Let’s be clear: Hamas is not a liberation movement. It is not a “resistance” group. It is a terrorist organization with an explicitly genocidal charter—one that does not distinguish between Israeli and Jew, settler and student, Zionist and diaspora. When they chant “From the river to the sea,” they mean erasure. They mean no Jews. Not just no Israelis—no Jews. Your children. My children. You.

Yet today, some Jewish students proudly wear keffiyehs, call for “river to the sea,” and believe they are on the right side of history. They dismiss the rape of women on October 7 as “unconfirmed,” ignore the trauma of hostages still in captivity, and see antisemitism only when it fits a political narrative they agree with.

They speak of “colonizers” and “decolonization” without acknowledging that Israel is the only Jewish homeland—a place of refuge after centuries of exile, pogroms, and genocide.

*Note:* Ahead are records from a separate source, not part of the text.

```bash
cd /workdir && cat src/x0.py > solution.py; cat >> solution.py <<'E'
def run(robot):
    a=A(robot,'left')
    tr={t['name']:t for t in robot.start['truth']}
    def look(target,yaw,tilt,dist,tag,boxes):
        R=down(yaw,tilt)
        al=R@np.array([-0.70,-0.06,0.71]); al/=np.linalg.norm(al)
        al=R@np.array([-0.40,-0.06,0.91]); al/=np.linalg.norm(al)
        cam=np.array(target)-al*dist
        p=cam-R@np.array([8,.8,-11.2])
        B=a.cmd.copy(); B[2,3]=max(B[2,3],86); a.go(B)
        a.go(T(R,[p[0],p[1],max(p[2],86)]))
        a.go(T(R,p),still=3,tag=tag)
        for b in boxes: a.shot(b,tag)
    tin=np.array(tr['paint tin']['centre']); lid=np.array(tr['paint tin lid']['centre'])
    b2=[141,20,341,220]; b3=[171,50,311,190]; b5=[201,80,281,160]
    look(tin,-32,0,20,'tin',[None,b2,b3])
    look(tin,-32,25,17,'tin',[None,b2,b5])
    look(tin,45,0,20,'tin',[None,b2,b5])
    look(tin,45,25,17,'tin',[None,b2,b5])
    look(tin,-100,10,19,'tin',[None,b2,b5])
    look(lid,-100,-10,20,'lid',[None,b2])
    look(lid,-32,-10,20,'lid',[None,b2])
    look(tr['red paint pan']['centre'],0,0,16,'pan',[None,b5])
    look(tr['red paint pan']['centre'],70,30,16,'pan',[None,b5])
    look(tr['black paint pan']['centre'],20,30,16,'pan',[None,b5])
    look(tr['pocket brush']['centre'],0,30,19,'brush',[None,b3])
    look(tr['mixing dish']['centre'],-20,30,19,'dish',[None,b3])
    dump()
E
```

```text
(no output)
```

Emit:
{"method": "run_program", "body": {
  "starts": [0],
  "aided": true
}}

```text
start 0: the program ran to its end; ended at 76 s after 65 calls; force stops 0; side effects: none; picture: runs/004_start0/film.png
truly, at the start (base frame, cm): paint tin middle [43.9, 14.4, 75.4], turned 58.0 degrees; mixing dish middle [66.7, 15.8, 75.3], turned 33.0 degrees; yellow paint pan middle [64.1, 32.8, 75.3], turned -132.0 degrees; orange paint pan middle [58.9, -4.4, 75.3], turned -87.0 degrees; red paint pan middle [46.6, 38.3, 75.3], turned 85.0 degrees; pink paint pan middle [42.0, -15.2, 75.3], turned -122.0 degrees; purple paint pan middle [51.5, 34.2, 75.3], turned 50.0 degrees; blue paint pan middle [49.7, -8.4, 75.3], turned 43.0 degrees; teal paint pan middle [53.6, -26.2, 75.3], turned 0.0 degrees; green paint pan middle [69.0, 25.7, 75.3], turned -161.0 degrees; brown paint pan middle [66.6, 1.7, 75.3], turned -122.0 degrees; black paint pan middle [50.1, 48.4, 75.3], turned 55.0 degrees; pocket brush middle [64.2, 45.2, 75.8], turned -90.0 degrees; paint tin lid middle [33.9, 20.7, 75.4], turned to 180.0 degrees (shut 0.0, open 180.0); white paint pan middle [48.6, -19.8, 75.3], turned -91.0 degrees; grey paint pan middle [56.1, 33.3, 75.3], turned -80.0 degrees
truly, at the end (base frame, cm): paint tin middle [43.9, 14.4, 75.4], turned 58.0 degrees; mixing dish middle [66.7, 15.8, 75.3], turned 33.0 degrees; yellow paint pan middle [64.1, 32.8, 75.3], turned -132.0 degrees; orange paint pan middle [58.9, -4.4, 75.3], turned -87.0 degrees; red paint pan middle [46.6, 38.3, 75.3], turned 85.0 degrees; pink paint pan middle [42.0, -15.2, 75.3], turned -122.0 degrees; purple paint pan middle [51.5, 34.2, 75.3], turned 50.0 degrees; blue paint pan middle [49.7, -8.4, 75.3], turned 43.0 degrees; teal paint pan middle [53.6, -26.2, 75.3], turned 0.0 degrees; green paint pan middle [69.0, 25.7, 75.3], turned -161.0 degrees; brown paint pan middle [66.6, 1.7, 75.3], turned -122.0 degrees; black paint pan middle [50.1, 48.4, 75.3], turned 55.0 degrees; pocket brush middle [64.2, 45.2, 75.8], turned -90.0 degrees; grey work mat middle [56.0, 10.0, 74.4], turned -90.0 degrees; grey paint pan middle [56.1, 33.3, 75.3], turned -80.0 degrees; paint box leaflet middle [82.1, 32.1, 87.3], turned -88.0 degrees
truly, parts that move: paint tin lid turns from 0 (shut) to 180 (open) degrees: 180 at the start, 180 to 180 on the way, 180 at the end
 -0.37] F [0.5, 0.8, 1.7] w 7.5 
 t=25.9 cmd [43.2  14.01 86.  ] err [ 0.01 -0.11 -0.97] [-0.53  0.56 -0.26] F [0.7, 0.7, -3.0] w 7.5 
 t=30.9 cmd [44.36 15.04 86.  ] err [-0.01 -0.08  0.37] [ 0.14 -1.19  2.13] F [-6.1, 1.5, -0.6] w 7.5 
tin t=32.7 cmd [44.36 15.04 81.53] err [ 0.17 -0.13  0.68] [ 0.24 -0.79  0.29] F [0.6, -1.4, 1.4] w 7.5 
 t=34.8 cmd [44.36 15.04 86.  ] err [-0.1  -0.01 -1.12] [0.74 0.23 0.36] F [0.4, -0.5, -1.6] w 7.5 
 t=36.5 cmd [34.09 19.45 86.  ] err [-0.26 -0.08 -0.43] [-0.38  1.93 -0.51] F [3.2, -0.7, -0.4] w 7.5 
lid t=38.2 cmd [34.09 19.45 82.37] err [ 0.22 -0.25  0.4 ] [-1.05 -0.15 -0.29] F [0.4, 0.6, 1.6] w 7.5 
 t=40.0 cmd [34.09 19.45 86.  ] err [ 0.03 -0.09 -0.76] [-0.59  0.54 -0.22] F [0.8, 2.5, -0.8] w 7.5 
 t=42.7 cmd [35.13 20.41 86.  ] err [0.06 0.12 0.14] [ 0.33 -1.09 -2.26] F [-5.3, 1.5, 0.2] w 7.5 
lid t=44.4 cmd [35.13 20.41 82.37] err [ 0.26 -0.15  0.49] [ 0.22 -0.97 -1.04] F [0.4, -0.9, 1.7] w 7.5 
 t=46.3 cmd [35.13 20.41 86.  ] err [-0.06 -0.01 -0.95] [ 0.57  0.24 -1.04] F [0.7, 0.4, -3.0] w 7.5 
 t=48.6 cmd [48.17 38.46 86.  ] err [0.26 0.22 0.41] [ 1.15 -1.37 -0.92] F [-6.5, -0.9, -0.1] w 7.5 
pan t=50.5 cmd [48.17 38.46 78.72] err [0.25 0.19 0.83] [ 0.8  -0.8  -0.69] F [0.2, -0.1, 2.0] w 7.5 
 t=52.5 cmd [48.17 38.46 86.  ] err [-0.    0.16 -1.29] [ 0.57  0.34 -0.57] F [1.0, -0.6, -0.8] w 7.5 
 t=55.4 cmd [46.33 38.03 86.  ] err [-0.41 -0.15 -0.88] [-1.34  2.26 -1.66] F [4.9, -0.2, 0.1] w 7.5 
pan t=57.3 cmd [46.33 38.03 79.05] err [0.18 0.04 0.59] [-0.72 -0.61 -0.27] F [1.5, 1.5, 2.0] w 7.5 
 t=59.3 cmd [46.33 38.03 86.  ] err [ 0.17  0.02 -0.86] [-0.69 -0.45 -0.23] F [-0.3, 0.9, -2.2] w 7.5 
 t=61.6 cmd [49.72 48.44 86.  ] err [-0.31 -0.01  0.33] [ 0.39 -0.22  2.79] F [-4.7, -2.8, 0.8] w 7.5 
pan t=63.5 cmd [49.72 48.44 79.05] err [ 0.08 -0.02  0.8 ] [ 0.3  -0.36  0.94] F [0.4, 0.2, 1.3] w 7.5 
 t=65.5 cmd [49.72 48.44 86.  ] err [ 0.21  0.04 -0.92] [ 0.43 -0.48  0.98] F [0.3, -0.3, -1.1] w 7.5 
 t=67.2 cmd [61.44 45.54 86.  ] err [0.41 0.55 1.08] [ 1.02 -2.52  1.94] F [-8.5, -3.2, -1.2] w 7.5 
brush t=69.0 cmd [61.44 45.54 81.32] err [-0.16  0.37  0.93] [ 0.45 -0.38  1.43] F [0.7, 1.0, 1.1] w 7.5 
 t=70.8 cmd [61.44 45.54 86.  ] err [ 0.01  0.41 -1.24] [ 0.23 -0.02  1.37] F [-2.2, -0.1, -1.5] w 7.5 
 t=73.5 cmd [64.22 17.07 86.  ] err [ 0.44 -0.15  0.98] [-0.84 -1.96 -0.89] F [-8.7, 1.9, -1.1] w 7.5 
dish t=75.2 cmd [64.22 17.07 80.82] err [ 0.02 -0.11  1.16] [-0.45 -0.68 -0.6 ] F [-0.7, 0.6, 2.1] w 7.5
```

They forget that Israel is not a perfect country, but it is a real one. It exists, and it has the right to. They excuse terrorism as a response to “colonialism.” But ask yourself: Whose land is this, really? Who are the colonizers, and who are the indigenous?

Here is a historical truth no one on campus seems willing to say out loud: Jews are the original inhabitants of the Land of Israel. Our presence there predates Islam by over a thousand years. Hebrew was spoken in Jerusalem before a single Arabic word was uttered in that land. We built our temples there. We were exiled and scattered—and yet we never stopped praying to return. Next year in Jerusalem was never a metaphor. It was a longing—an identity.

Our parents and grandparents survived the camps, the pogroms, the gas chambers. They taught us: Never again. But “never again” only works if we recognize when it’s happening again—and who it’s happening to.

What we’re witnessing is not just moral confusion. It’s a profound historical amnesia. And many of our children, in their eagerness to belong, to fight injustice, to be seen as “good allies,” have bought into a movement that denies the truth of who they are—and who we are.

They’ve been told that “lived experience” matters. That victims should be believed. Except, it seems, when the victims are Jewish. Then we’re told to sit down, be quiet, or apologize for our existence.

So where are we, the parents? Have we abdicated our role entirely, or are we so afraid of being “on the wrong side” that we let our children sleepwalk into movements that dehumanize Jews—us, their own family?

Silence is not love. Agreement is not understanding. And watching from the sidelines while our children ally themselves with people who want to see our community wiped off the map is not parenting—it is abandonment.

We are not asking our children to blindly support everything the Israeli government does. We should raise moral, questioning minds. But we must draw a line. Supporting groups that deny Israel’s right to exist or cheer Hamas is not activism. It is complicity in hate.

If your child were marching to dismantle Ukraine, or Taiwan, or Tibet, would you still say, “They’re just finding their voice”? Why is it only the Jewish state whose existence must be up for debate?

We owe it to our children—and to the generations before and after—to teach moral clarity. To help them distinguish between justice and hatred wrapped in the language of social justice. To remind them that Judaism is not a costume or a culture they can set aside when it becomes inconvenient. It is a covenant, a people, and a responsibility.

This is your moment to speak up. To ask hard questions. To challenge them. To remind them of who they are. And to say, without apology: You do not get to fight for every cause but abandon your own people.

We are not powerless. We still have voices. We still have truth. But we must use them—now—before the next generation forgets not only where they come from, but who they are.

Sincerely,

Irina Zavina-Tare
A fellow Jewish parent who refuses to stay silent

About the Author
Irina Zavina-Tare is a Jewish refugee from the former Soviet Union who learned the dangers of silence and erasure. Through her observant husband’s family, she discovered the beauty and depth of Judaism. Now a mother and professional in the US, she writes with urgency—because October 7 showed that Jews can still be targeted, erased, and blamed simply for existing.